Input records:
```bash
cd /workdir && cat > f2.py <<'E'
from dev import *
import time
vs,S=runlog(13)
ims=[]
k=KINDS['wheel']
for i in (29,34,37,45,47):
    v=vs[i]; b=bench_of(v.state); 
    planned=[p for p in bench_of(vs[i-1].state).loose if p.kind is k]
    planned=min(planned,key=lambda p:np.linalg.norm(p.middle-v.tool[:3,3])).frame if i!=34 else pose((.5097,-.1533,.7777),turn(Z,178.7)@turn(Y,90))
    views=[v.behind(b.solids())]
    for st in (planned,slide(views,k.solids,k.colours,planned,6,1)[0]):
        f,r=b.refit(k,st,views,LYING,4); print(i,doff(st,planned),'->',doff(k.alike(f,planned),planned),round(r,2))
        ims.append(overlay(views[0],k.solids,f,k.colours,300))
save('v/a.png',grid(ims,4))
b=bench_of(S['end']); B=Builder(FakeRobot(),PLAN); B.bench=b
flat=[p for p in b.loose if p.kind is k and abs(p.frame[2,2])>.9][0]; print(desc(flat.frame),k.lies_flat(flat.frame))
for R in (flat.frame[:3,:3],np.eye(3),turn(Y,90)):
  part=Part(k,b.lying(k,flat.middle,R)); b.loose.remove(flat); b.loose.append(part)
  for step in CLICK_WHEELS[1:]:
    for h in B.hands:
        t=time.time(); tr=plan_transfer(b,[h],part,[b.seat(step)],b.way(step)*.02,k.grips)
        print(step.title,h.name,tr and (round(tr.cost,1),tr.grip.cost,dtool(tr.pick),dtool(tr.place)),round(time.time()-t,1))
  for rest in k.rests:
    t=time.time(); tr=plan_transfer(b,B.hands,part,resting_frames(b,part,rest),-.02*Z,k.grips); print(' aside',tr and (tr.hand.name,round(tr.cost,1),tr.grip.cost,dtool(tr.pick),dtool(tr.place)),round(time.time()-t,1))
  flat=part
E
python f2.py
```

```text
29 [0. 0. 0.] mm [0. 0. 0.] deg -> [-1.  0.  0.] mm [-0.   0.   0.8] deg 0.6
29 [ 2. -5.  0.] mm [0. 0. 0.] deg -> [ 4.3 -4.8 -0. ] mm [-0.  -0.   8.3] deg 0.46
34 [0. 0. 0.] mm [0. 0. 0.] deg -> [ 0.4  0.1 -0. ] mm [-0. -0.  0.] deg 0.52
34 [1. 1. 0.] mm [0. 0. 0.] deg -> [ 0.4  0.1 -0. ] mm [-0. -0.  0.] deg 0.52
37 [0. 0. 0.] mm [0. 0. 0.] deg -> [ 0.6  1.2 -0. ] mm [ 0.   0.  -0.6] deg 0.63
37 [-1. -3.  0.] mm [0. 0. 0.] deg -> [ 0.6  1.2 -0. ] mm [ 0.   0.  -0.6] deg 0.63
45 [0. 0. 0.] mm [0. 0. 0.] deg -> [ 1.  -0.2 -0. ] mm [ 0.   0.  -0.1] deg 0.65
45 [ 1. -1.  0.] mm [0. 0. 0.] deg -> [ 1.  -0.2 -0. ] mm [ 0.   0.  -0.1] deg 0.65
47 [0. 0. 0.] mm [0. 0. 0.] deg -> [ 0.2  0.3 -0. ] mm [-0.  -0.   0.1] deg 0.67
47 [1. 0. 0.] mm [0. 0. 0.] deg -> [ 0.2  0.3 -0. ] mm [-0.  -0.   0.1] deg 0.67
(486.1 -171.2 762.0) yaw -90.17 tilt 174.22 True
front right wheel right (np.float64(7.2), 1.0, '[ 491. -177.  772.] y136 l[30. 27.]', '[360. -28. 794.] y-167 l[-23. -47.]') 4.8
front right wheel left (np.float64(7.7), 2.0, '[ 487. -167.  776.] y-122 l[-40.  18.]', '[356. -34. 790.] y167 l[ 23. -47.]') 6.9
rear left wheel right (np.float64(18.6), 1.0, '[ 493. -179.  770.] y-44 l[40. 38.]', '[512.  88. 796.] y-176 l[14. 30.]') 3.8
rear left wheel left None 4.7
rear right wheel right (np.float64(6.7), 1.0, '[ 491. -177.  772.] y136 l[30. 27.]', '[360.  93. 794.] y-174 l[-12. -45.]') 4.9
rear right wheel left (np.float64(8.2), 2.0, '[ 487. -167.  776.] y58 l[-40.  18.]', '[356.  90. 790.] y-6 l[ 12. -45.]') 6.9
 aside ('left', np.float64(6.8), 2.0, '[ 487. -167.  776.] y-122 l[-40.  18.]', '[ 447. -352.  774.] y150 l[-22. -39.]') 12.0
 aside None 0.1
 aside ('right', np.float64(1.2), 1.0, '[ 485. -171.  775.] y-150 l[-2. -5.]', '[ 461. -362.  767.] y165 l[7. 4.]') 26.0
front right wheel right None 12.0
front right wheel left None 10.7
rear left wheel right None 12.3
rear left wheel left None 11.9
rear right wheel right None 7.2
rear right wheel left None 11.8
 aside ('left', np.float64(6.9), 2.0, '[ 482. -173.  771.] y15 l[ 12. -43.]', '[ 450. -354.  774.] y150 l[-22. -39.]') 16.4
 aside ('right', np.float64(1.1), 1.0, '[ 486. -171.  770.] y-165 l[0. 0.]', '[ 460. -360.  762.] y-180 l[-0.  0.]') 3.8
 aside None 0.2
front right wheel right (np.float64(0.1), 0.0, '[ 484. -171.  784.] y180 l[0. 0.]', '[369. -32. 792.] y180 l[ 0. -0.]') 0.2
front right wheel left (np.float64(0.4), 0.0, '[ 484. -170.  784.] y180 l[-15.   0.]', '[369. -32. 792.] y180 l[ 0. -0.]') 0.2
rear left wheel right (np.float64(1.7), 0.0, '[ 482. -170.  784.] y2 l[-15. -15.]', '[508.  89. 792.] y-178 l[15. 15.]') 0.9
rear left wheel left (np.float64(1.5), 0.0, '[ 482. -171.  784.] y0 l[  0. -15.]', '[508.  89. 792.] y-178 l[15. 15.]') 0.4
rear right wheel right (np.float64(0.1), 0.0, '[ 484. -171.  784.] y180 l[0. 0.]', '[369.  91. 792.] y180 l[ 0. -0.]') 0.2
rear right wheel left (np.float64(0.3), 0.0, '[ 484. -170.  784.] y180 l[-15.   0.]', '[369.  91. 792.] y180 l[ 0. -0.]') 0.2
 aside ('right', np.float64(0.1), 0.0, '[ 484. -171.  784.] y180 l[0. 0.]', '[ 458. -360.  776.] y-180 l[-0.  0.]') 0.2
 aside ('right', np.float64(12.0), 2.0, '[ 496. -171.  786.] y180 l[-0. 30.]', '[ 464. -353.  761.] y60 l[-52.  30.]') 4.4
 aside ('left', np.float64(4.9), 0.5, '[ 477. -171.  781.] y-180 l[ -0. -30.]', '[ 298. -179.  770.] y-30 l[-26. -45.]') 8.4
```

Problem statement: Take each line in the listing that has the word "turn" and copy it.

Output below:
    planned=min(planned,key=lambda p:np.linalg.norm(p.middle-v.tool[:3,3])).frame if i!=34 else pose((.5097,-.1533,.7777),turn(Z,178.7)@turn(Y,90))
for R in (flat.frame[:3,:3],np.eye(3),turn(Y,90)):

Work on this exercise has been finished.